There are a few problems with this approach. For starters, any systems change on a large scale can take between six and twelve months. While everyone is waiting for the single system, information still needs to be shared and exchanged, which usually results in a large stack of reports being exported to Excel and e-mailed back and forth. During this period, information can get lost or incorrectly captured, and very often different people end up with different versions of the facts. The upshot is that not everybody has the same view of what is going on. This is not a recipe for good decision making.

Secondly, while most popular ERP systems are substantially similar in broad outline, there are however important differences in the details. As a result certain systems are better suited to specific types of business than others. What is perfect for the acquiring company may not be a good fit for the new acquisition.

Then there is the third problem: The impact of changing systems on the incumbent staff i.e. people issues. Morale is always fragile in the wake of a merger or acquisition and there is inevitably a lot of apprehension and suspicion. Changing systems removes a pillar or foundation stone that incumbent staff cling to like ship wreck victims to a life raft. This is the one area where they feel they can add value to the new owners and its removal frequently accelerates the loss of staff.

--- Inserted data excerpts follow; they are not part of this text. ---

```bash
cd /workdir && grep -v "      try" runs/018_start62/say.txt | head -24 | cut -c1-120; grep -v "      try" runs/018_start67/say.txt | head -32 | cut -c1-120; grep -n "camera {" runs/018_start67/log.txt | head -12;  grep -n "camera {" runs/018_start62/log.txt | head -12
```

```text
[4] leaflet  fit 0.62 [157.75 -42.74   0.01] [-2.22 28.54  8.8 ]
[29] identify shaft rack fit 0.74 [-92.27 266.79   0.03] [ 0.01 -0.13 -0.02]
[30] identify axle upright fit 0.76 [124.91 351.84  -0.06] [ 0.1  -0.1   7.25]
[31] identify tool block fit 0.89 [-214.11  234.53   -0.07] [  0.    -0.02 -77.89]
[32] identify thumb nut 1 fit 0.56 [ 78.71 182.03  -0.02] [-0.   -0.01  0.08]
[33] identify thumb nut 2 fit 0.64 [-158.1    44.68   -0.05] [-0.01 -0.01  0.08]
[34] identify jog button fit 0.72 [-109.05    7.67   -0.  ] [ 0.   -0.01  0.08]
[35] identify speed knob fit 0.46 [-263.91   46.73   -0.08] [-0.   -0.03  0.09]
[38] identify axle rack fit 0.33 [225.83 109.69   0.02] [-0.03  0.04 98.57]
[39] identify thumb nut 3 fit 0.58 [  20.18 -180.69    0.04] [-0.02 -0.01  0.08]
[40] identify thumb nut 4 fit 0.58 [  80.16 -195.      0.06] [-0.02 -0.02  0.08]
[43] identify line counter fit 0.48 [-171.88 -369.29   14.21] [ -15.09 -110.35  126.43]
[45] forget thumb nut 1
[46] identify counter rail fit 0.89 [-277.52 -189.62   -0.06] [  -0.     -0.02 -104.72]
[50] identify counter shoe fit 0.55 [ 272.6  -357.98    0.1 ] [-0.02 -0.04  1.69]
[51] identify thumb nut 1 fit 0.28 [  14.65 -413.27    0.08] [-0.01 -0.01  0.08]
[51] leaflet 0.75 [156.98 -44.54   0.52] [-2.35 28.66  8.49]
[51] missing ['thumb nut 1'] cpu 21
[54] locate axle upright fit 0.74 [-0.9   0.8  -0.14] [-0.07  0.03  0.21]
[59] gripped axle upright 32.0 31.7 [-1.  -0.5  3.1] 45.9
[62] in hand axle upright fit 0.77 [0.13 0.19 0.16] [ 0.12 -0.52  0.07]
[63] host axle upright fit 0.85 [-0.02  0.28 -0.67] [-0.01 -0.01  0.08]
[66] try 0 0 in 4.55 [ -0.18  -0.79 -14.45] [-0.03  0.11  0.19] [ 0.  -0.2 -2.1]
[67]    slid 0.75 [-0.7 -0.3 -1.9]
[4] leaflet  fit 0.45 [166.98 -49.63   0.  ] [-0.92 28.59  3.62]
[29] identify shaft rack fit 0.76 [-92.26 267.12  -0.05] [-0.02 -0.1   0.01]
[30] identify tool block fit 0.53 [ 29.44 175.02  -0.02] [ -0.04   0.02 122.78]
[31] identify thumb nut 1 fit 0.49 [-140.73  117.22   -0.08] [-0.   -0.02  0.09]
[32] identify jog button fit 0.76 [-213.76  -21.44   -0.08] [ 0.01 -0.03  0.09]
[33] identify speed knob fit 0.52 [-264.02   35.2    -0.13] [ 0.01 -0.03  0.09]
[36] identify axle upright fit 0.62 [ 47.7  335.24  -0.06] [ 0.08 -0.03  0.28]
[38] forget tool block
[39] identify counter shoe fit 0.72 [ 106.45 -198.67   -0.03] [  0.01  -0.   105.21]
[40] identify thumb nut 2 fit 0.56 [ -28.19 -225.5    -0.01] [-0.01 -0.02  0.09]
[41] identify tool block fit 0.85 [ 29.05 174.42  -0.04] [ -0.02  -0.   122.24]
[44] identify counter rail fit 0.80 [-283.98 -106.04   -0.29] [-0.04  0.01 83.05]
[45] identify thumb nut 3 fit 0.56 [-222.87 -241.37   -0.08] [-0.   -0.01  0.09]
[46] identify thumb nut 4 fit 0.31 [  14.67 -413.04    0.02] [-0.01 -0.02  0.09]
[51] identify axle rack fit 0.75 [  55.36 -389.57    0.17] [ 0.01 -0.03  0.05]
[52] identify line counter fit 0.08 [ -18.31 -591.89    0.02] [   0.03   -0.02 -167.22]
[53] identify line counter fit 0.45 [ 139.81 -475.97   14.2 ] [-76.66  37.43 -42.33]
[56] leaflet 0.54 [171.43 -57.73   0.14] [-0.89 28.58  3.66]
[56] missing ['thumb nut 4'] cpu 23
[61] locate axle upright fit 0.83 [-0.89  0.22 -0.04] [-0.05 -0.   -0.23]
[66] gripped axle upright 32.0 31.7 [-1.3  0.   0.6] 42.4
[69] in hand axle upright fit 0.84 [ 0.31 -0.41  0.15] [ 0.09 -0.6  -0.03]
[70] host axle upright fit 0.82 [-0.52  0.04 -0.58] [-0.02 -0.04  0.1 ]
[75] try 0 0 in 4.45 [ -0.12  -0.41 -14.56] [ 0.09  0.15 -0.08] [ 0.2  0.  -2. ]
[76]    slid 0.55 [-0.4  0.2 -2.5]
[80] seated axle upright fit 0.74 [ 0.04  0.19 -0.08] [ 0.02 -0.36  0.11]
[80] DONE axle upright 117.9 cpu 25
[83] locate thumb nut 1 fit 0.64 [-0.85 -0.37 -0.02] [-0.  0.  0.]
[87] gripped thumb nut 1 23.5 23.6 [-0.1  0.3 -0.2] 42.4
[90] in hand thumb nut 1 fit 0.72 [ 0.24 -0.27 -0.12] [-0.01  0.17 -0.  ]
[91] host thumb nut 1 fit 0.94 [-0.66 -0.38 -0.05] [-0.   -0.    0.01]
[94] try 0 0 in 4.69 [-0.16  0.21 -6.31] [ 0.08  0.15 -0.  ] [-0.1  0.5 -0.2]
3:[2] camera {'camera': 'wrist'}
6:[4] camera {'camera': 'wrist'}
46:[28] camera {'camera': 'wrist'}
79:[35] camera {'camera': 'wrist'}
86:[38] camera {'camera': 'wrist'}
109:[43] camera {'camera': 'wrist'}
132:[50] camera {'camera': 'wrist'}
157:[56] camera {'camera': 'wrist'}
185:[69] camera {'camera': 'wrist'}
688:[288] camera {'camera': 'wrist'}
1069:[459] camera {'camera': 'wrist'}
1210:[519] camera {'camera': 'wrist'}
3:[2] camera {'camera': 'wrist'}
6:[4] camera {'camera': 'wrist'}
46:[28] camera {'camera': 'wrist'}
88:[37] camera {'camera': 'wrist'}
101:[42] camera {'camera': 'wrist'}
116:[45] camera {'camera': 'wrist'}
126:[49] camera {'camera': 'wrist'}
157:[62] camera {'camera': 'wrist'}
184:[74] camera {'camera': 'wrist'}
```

There is a risk of losing the most valuable staff in the acquired company during the period of uncertainty, as the first ones to leave will typically be those who can most quickly get good jobs elsewhere. Those who can’t, will wait for retrenchment packages.

There is an alternative. Keeping a familiar system running will not only promote a far greater sense of security, it has a better chance of maintaining productivity. And there is no need to sacrifice the easy exchange of information: Plenty of tools on the market will read the underlying data from both ERP systems and merge it quickly, seamlessly and accurately into a single unified view. It’s quite possible to get this single view within days or weeks, without going through the pain and expense of a massive system migration.

This way you can keep both businesses running in parallel, and take the time to see clearly where a systems change might actually be useful.

The most common reason to buy a business as a going concern is that it’s a good business: And usually good businesses are built on some combination of their processes and their people. Mess with either, and you may kill the very thing that made the acquisition attractive in the first place.